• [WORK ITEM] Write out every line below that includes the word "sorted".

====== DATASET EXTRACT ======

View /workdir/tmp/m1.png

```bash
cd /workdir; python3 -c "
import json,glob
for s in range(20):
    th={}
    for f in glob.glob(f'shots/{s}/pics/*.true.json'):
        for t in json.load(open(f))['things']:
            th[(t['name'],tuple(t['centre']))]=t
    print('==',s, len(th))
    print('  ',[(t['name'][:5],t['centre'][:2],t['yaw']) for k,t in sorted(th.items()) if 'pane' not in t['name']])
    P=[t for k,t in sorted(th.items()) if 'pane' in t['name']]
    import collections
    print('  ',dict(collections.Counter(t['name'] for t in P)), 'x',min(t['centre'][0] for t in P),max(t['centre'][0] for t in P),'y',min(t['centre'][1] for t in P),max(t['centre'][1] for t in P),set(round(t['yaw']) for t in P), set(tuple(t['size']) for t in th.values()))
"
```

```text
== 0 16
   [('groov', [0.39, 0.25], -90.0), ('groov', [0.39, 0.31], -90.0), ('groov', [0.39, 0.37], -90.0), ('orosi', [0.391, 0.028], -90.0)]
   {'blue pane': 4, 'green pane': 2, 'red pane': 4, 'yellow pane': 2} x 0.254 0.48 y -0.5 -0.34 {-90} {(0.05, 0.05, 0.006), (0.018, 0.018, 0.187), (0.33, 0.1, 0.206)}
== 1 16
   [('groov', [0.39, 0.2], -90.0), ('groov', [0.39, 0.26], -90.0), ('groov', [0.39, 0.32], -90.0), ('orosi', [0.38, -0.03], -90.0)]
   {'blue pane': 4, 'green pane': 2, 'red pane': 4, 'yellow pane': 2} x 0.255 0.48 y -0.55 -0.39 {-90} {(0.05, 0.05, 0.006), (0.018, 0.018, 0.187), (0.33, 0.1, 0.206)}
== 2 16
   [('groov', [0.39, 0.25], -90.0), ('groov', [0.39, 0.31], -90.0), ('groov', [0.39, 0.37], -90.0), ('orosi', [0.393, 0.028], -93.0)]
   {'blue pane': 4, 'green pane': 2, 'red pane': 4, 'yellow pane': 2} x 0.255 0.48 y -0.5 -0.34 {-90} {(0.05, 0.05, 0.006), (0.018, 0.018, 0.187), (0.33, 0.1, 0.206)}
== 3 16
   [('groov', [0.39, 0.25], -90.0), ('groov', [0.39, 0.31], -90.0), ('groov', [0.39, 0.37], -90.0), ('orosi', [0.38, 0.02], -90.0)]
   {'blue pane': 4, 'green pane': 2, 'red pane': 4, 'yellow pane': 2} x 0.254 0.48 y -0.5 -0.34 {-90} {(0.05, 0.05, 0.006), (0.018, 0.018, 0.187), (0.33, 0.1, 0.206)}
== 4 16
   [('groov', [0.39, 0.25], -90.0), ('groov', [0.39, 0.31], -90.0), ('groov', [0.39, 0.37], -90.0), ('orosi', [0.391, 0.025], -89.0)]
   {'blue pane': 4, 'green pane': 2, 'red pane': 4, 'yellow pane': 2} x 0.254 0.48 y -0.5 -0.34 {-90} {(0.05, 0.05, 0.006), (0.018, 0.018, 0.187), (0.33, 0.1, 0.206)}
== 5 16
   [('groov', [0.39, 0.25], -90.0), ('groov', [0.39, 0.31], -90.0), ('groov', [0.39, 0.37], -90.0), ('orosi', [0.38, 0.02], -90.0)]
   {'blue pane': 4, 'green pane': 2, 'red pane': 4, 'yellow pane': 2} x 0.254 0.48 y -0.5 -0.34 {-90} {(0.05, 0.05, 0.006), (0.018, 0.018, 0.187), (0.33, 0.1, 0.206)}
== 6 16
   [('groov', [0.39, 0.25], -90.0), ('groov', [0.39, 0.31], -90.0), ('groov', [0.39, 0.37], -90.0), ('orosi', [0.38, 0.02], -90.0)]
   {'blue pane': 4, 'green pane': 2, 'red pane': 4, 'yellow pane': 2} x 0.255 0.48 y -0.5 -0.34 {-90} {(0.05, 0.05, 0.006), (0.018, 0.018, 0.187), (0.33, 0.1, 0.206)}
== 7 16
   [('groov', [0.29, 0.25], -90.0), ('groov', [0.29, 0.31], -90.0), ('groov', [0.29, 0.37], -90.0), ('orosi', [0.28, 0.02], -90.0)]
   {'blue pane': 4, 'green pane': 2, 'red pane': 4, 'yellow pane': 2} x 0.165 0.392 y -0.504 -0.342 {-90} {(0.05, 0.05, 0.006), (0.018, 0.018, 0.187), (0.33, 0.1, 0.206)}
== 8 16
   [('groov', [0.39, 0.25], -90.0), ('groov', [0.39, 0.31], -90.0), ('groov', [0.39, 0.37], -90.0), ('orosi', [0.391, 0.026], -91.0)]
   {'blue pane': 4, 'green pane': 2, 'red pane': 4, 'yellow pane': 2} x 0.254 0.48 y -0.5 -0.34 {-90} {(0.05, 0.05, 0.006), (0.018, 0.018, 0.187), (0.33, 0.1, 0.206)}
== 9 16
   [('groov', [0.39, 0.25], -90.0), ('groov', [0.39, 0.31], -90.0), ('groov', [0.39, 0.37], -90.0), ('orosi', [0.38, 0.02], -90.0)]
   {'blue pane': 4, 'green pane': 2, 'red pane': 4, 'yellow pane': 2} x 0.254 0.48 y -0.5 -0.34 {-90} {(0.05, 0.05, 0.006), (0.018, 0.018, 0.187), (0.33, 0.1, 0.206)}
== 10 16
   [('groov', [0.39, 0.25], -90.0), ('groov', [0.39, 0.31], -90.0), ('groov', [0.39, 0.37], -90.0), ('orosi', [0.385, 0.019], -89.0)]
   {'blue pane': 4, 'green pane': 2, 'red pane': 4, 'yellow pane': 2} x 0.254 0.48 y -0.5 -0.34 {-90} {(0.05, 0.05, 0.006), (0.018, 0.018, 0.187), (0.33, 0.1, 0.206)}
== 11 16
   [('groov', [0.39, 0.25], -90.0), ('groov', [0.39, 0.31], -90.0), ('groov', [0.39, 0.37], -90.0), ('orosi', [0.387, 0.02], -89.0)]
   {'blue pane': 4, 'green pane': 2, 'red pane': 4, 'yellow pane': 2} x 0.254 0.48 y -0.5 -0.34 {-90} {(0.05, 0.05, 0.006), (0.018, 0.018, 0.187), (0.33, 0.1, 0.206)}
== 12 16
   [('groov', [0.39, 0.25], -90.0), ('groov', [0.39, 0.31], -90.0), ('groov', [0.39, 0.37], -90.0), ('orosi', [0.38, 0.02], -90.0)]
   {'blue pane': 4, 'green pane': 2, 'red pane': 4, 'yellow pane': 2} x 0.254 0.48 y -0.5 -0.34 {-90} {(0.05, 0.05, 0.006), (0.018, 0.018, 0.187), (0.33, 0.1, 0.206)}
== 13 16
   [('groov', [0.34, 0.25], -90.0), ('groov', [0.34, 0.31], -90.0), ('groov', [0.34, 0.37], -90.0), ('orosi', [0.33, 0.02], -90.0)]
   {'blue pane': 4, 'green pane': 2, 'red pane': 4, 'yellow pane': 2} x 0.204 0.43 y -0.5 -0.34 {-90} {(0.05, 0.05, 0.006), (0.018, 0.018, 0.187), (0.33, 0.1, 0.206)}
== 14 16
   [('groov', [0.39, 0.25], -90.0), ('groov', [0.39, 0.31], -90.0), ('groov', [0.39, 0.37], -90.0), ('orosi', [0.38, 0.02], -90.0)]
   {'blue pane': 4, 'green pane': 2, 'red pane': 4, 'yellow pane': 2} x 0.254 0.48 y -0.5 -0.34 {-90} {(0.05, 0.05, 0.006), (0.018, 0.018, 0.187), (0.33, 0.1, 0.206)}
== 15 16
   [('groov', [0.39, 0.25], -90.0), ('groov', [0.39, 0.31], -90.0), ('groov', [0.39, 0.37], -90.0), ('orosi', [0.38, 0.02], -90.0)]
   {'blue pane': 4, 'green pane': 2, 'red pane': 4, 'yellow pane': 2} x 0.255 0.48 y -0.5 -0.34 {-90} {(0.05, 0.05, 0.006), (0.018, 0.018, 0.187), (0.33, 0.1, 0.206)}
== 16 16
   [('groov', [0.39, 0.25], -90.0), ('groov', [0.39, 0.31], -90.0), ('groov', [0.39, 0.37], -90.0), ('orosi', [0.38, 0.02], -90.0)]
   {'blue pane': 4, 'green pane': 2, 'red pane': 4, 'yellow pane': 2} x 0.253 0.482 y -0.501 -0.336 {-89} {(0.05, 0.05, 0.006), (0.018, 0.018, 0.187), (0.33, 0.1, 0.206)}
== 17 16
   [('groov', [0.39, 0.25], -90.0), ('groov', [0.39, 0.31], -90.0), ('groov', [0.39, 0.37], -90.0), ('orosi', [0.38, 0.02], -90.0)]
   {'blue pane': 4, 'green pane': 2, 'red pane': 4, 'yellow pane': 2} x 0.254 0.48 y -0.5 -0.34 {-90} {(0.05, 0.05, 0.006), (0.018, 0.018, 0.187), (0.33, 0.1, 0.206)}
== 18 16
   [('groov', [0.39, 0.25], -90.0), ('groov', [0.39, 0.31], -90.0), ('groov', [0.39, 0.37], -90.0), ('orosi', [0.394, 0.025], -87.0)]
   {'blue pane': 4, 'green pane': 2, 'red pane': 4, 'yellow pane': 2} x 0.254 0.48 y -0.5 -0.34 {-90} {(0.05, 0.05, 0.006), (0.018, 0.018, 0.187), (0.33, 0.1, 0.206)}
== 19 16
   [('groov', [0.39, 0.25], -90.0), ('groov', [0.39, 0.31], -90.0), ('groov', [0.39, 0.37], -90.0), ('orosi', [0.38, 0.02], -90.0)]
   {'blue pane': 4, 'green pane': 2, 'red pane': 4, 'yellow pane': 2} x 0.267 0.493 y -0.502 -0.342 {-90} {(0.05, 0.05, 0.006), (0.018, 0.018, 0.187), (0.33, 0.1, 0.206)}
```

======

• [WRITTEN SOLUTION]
    print('  ',[(t['name'][:5],t['centre'][:2],t['yaw']) for k,t in sorted(th.items()) if 'pane' not in t['name']])
    P=[t for k,t in sorted(th.items()) if 'pane' in t['name']]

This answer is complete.